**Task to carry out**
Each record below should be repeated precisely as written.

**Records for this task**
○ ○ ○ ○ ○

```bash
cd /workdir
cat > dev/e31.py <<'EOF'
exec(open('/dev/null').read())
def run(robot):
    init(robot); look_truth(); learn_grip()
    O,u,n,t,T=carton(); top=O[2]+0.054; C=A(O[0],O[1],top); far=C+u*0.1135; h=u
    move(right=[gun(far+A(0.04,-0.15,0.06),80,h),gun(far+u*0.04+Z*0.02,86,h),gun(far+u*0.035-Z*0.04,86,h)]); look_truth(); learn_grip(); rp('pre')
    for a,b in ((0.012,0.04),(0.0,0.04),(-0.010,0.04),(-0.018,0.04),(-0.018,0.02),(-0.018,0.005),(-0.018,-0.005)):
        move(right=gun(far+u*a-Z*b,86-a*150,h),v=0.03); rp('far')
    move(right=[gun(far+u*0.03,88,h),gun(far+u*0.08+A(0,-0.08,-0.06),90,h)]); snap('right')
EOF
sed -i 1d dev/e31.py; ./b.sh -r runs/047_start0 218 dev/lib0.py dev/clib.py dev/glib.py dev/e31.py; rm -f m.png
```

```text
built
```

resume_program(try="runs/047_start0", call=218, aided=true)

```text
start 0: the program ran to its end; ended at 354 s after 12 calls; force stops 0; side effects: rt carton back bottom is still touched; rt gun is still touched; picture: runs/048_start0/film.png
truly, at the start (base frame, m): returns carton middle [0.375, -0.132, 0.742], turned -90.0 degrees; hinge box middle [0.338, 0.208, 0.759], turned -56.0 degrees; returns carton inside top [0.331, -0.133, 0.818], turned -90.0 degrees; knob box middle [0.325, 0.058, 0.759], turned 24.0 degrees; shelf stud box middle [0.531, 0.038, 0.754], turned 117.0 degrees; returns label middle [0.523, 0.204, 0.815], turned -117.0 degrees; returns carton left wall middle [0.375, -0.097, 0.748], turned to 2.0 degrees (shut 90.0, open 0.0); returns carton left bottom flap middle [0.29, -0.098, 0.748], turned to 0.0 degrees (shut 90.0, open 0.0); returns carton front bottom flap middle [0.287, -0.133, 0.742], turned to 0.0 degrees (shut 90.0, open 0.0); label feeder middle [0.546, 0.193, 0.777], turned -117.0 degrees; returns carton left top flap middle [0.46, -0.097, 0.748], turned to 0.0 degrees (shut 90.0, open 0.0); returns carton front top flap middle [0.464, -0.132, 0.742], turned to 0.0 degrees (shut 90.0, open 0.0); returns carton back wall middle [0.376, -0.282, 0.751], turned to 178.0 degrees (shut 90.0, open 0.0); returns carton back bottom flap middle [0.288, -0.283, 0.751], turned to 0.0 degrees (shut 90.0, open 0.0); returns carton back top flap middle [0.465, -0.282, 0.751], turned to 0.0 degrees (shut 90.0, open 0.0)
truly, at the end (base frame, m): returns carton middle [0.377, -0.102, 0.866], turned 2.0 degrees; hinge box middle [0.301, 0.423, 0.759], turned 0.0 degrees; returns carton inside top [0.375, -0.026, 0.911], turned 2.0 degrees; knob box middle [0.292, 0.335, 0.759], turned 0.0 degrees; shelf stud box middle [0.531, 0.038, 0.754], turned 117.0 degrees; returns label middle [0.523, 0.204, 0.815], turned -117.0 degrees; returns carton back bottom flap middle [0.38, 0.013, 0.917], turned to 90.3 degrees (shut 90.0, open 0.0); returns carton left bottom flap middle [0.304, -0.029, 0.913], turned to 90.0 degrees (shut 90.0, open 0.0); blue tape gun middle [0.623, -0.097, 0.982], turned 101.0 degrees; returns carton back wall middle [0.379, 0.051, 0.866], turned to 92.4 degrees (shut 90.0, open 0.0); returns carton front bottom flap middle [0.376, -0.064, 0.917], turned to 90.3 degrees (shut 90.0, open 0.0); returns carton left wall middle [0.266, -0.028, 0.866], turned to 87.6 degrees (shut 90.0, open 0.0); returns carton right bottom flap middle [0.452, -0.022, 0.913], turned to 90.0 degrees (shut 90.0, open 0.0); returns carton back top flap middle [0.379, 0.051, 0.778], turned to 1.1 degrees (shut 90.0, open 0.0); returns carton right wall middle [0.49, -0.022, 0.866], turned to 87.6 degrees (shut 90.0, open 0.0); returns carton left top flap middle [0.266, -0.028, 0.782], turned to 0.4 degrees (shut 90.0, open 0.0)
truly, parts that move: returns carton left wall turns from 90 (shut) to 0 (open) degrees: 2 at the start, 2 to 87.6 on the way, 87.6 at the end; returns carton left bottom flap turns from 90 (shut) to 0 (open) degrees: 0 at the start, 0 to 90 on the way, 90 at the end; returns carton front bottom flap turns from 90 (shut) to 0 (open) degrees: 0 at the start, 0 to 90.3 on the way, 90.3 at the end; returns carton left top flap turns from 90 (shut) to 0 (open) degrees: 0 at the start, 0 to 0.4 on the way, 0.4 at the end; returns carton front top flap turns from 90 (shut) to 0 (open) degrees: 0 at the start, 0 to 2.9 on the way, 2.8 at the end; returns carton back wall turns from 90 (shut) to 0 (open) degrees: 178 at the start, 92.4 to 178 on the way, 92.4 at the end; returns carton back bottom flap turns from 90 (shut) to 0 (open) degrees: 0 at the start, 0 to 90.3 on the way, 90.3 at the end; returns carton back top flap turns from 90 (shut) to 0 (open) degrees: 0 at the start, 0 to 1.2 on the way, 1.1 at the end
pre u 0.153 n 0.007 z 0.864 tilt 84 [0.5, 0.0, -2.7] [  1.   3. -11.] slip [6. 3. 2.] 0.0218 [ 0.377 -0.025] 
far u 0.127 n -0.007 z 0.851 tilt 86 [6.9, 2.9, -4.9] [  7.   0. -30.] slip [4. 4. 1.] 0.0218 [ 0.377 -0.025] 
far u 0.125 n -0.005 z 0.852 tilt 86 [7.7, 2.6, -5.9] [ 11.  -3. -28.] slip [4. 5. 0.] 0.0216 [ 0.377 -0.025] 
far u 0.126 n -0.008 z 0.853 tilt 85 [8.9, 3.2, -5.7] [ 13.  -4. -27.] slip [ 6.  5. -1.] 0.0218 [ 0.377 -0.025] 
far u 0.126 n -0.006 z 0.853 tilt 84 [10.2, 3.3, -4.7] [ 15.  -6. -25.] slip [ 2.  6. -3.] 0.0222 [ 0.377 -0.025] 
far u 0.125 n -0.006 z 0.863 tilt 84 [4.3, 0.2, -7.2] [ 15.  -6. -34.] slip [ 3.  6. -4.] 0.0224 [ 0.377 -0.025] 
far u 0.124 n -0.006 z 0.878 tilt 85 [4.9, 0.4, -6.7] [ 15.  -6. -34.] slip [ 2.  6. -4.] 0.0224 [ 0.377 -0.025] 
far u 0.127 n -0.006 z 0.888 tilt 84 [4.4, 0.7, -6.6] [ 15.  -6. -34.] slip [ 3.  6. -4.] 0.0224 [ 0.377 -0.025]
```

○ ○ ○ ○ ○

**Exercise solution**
```bash
cd /workdir
cat > dev/e31.py <<'EOF'
exec(open('/dev/null').read())
def run(robot):
    init(robot); look_truth(); learn_grip()
    O,u,n,t,T=carton(); top=O[2]+0.054; C=A(O[0],O[1],top); far=C+u*0.1135; h=u
    move(right=[gun(far+A(0.04,-0.15,0.06),80,h),gun(far+u*0.04+Z*0.02,86,h),gun(far+u*0.035-Z*0.04,86,h)]); look_truth(); learn_grip(); rp('pre')
    for a,b in ((0.012,0.04),(0.0,0.04),(-0.010,0.04),(-0.018,0.04),(-0.018,0.02),(-0.018,0.005),(-0.018,-0.005)):
        move(right=gun(far+u*a-Z*b,86-a*150,h),v=0.03); rp('far')
    move(right=[gun(far+u*0.03,88,h),gun(far+u*0.08+A(0,-0.08,-0.06),90,h)]); snap('right')
EOF
sed -i 1d dev/e31.py; ./b.sh -r runs/047_start0 218 dev/lib0.py dev/clib.py dev/glib.py dev/e31.py; rm -f m.png
```

```text
built
```

resume_program(try="runs/047_start0", call=218, aided=true)

```text
start 0: the program ran to its end; ended at 354 s after 12 calls; force stops 0; side effects: rt carton back bottom is still touched; rt gun is still touched; picture: runs/048_start0/film.png
truly, at the start (base frame, m): returns carton middle [0.375, -0.132, 0.742], turned -90.0 degrees; hinge box middle [0.338, 0.208, 0.759], turned -56.0 degrees; returns carton inside top [0.331, -0.133, 0.818], turned -90.0 degrees; knob box middle [0.325, 0.058, 0.759], turned 24.0 degrees; shelf stud box middle [0.531, 0.038, 0.754], turned 117.0 degrees; returns label middle [0.523, 0.204, 0.815], turned -117.0 degrees; returns carton left wall middle [0.375, -0.097, 0.748], turned to 2.0 degrees (shut 90.0, open 0.0); returns carton left bottom flap middle [0.29, -0.098, 0.748], turned to 0.0 degrees (shut 90.0, open 0.0); returns carton front bottom flap middle [0.287, -0.133, 0.742], turned to 0.0 degrees (shut 90.0, open 0.0); label feeder middle [0.546, 0.193, 0.777], turned -117.0 degrees; returns carton left top flap middle [0.46, -0.097, 0.748], turned to 0.0 degrees (shut 90.0, open 0.0); returns carton front top flap middle [0.464, -0.132, 0.742], turned to 0.0 degrees (shut 90.0, open 0.0); returns carton back wall middle [0.376, -0.282, 0.751], turned to 178.0 degrees (shut 90.0, open 0.0); returns carton back bottom flap middle [0.288, -0.283, 0.751], turned to 0.0 degrees (shut 90.0, open 0.0); returns carton back top flap middle [0.465, -0.282, 0.751], turned to 0.0 degrees (shut 90.0, open 0.0)
truly, at the end (base frame, m): returns carton middle [0.377, -0.102, 0.866], turned 2.0 degrees; hinge box middle [0.301, 0.423, 0.759], turned 0.0 degrees; returns carton inside top [0.375, -0.026, 0.911], turned 2.0 degrees; knob box middle [0.292, 0.335, 0.759], turned 0.0 degrees; shelf stud box middle [0.531, 0.038, 0.754], turned 117.0 degrees; returns label middle [0.523, 0.204, 0.815], turned -117.0 degrees; returns carton back bottom flap middle [0.38, 0.013, 0.917], turned to 90.3 degrees (shut 90.0, open 0.0); returns carton left bottom flap middle [0.304, -0.029, 0.913], turned to 90.0 degrees (shut 90.0, open 0.0); blue tape gun middle [0.623, -0.097, 0.982], turned 101.0 degrees; returns carton back wall middle [0.379, 0.051, 0.866], turned to 92.4 degrees (shut 90.0, open 0.0); returns carton front bottom flap middle [0.376, -0.064, 0.917], turned to 90.3 degrees (shut 90.0, open 0.0); returns carton left wall middle [0.266, -0.028, 0.866], turned to 87.6 degrees (shut 90.0, open 0.0); returns carton right bottom flap middle [0.452, -0.022, 0.913], turned to 90.0 degrees (shut 90.0, open 0.0); returns carton back top flap middle [0.379, 0.051, 0.778], turned to 1.1 degrees (shut 90.0, open 0.0); returns carton right wall middle [0.49, -0.022, 0.866], turned to 87.6 degrees (shut 90.0, open 0.0); returns carton left top flap middle [0.266, -0.028, 0.782], turned to 0.4 degrees (shut 90.0, open 0.0)
truly, parts that move: returns carton left wall turns from 90 (shut) to 0 (open) degrees: 2 at the start, 2 to 87.6 on the way, 87.6 at the end; returns carton left bottom flap turns from 90 (shut) to 0 (open) degrees: 0 at the start, 0 to 90 on the way, 90 at the end; returns carton front bottom flap turns from 90 (shut) to 0 (open) degrees: 0 at the start, 0 to 90.3 on the way, 90.3 at the end; returns carton left top flap turns from 90 (shut) to 0 (open) degrees: 0 at the start, 0 to 0.4 on the way, 0.4 at the end; returns carton front top flap turns from 90 (shut) to 0 (open) degrees: 0 at the start, 0 to 2.9 on the way, 2.8 at the end; returns carton back wall turns from 90 (shut) to 0 (open) degrees: 178 at the start, 92.4 to 178 on the way, 92.4 at the end; returns carton back bottom flap turns from 90 (shut) to 0 (open) degrees: 0 at the start, 0 to 90.3 on the way, 90.3 at the end; returns carton back top flap turns from 90 (shut) to 0 (open) degrees: 0 at the start, 0 to 1.2 on the way, 1.1 at the end
pre u 0.153 n 0.007 z 0.864 tilt 84 [0.5, 0.0, -2.7] [  1.   3. -11.] slip [6. 3. 2.] 0.0218 [ 0.377 -0.025] 
far u 0.127 n -0.007 z 0.851 tilt 86 [6.9, 2.9, -4.9] [  7.   0. -30.] slip [4. 4. 1.] 0.0218 [ 0.377 -0.025] 
far u 0.125 n -0.005 z 0.852 tilt 86 [7.7, 2.6, -5.9] [ 11.  -3. -28.] slip [4. 5. 0.] 0.0216 [ 0.377 -0.025] 
far u 0.126 n -0.008 z 0.853 tilt 85 [8.9, 3.2, -5.7] [ 13.  -4. -27.] slip [ 6.  5. -1.] 0.0218 [ 0.377 -0.025] 
far u 0.126 n -0.006 z 0.853 tilt 84 [10.2, 3.3, -4.7] [ 15.  -6. -25.] slip [ 2.  6. -3.] 0.0222 [ 0.377 -0.025] 
far u 0.125 n -0.006 z 0.863 tilt 84 [4.3, 0.2, -7.2] [ 15.  -6. -34.] slip [ 3.  6. -4.] 0.0224 [ 0.377 -0.025] 
far u 0.124 n -0.006 z 0.878 tilt 85 [4.9, 0.4, -6.7] [ 15.  -6. -34.] slip [ 2.  6. -4.] 0.0224 [ 0.377 -0.025] 
far u 0.127 n -0.006 z 0.888 tilt 84 [4.4, 0.7, -6.6] [ 15.  -6. -34.] slip [ 3.  6. -4.] 0.0224 [ 0.377 -0.025]
```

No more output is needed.